On Thu, Mar 03, 2022 at 03:29:31AM +0000, Bobby Eshleman wrote:
On Wed, Mar 02, 2022 at 05:09:58PM +0100, Stefano Garzarella wrote:
Hi Bobby,
Sorry for the delay, but I saw these patches today.
Please, can you keep me in CC?
Hey Stefano, sorry about that. I'm not sure how I lost your CC on this
one. I'll make sure you are there moving forward.
No problem :-)
I want to mention that I'm taking a look at
https://gitlab.com/vsock/vsock/-/issues/1 in parallel with my dgram work
here. After sending out this series we noticed potential overlap between
the two issues. The additional dgram queues may become redundant if a
fairness mechanism that solves issue #1 above also applies to
connection-less protocols (similar to how the TC subsystem works). I've
just begun sorting out potential solutions so no hard results yet. Just
putting on your radar that the proposal here in v5 may be impacted if my
investigation into issue #1 yields something adequate.
Oh, this would be great!
On Thu, Feb 24, 2022 at 10:15:46PM +0000, beshleman.devbox@xxxxxxxxx wrote:
> From: Jiang Wang <jiang.wang@xxxxxxxxxxxxx>
>
... snip ...
>
> virtio-vsock.tex | 63 +++++++++++++++++++++++++++++++++++++++++++++++---------
> 1 file changed, 53 insertions(+), 10 deletions(-)
>
> diff --git a/virtio-vsock.tex b/virtio-vsock.tex
> index d79984d..1a66a1b 100644
> --- a/virtio-vsock.tex
> +++ b/virtio-vsock.tex
> @@ -9,11 +9,26 @@ \subsection{Device ID}\label{sec:Device Types / Socket Device / Device ID}
>
> \subsection{Virtqueues}\label{sec:Device Types / Socket Device / Virtqueues}
> \begin{description}
> -\item[0] rx
> -\item[1] tx
> +\item[0] stream rx
> +\item[1] stream tx
> +\item[2] datagram rx
> +\item[3] datagram tx
> +\item[4] event
> +\end{description}
> +The virtio socket device uses 5 queues if feature bit VIRTIO_VSOCK_F_DRGAM is set. Otherwise, it
> +only uses 3 queues, as the following.
We are also adding a new flag (VIRTIO_VSOCK_F_NO_IMPLIED_STREAM) to
provide the possibility to support for example only dgrams.
So I think we should consider the case where we have only DGRAM queues
(and it will be similar to the stream only case so 3 queues).
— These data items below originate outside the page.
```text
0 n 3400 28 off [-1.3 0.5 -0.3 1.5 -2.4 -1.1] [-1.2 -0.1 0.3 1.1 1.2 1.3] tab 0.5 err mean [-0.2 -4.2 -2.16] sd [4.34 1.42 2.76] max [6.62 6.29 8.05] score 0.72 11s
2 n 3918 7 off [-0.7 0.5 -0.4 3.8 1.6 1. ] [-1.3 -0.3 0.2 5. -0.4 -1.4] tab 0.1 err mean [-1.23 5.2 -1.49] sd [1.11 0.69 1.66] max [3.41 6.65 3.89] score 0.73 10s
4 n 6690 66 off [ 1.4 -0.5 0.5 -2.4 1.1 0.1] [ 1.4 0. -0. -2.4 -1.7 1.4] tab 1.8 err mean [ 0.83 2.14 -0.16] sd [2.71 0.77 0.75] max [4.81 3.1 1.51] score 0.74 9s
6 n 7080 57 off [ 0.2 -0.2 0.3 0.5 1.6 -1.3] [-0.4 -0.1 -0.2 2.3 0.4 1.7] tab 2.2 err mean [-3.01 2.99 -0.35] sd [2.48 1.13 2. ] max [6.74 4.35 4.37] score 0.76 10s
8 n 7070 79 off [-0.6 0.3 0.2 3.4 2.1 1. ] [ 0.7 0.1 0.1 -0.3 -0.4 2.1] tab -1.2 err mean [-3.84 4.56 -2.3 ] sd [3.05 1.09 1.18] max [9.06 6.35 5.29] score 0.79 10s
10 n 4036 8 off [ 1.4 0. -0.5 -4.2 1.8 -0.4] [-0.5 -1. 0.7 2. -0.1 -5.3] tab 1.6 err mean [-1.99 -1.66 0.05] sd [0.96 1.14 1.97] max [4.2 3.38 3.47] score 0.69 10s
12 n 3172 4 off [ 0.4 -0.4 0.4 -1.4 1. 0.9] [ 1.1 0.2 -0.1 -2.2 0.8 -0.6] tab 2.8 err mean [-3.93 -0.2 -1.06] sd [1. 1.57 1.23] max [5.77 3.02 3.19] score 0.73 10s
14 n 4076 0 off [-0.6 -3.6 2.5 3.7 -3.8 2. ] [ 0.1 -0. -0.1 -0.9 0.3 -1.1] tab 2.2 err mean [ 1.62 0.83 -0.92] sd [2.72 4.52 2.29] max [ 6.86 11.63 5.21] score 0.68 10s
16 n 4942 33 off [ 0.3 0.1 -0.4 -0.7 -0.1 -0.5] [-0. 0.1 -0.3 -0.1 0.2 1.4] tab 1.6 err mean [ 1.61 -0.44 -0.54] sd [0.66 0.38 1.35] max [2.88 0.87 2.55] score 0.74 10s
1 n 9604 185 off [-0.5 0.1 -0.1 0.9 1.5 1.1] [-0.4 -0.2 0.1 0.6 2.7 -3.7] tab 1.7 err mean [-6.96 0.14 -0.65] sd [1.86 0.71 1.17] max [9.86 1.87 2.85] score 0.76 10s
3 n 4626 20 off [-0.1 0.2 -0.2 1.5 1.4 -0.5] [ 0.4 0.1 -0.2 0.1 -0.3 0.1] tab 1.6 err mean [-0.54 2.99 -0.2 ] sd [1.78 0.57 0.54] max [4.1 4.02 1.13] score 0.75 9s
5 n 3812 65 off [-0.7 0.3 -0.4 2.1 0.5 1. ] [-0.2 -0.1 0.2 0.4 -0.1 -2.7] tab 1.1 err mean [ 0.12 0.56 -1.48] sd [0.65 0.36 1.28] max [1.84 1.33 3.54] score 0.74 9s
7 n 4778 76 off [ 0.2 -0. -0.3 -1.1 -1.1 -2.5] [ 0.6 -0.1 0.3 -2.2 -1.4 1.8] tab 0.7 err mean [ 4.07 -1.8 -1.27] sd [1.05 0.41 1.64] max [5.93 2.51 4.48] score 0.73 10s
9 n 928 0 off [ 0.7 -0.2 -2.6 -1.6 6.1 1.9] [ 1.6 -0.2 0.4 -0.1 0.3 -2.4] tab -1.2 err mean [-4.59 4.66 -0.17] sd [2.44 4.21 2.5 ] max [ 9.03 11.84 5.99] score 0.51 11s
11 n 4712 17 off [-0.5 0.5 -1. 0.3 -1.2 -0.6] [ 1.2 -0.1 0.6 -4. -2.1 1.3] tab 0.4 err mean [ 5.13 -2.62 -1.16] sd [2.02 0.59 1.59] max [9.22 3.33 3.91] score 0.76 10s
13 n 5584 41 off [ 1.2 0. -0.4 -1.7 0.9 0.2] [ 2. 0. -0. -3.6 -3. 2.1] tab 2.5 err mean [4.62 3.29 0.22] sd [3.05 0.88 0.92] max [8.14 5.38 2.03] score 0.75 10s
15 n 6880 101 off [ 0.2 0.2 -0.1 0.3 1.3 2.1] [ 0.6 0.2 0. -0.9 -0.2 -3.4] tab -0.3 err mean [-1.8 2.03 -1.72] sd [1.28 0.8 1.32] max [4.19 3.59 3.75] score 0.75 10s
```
Maybe we could describe this part better and say that if we have both
STREAM (or SEQPACKET) and DGRAM set we have 5 queues, otherwise
only 3 queues.
Roger that.
> \subsubsection{Buffer Space Management}\label{sec:Device Types / Socket Device / Device Operation / Buffer Space Management}
> \field{buf_alloc} and \field{fwd_cnt} are used for buffer space management of
> stream sockets. The guest and the device publish how much buffer space is
> @@ -170,7 +193,7 @@ \subsubsection{Buffer Space Management}\label{sec:Device Types / Socket Device /
> u32 peer_free = peer_buf_alloc - (tx_cnt - peer_fwd_cnt);
> \end{lstlisting}
>
> -If there is insufficient buffer space, the sender waits until virtqueue buffers
> +For stream sockets, if there is insufficient buffer space, the sender waits until virtqueue buffers
stream and seqpacket
> are returned and checks \field{buf_alloc} and \field{fwd_cnt} again. Sending
> the VIRTIO_VSOCK_OP_CREDIT_REQUEST packet queries how much buffer space is
> available. The reply to this query is a VIRTIO_VSOCK_OP_CREDIT_UPDATE packet.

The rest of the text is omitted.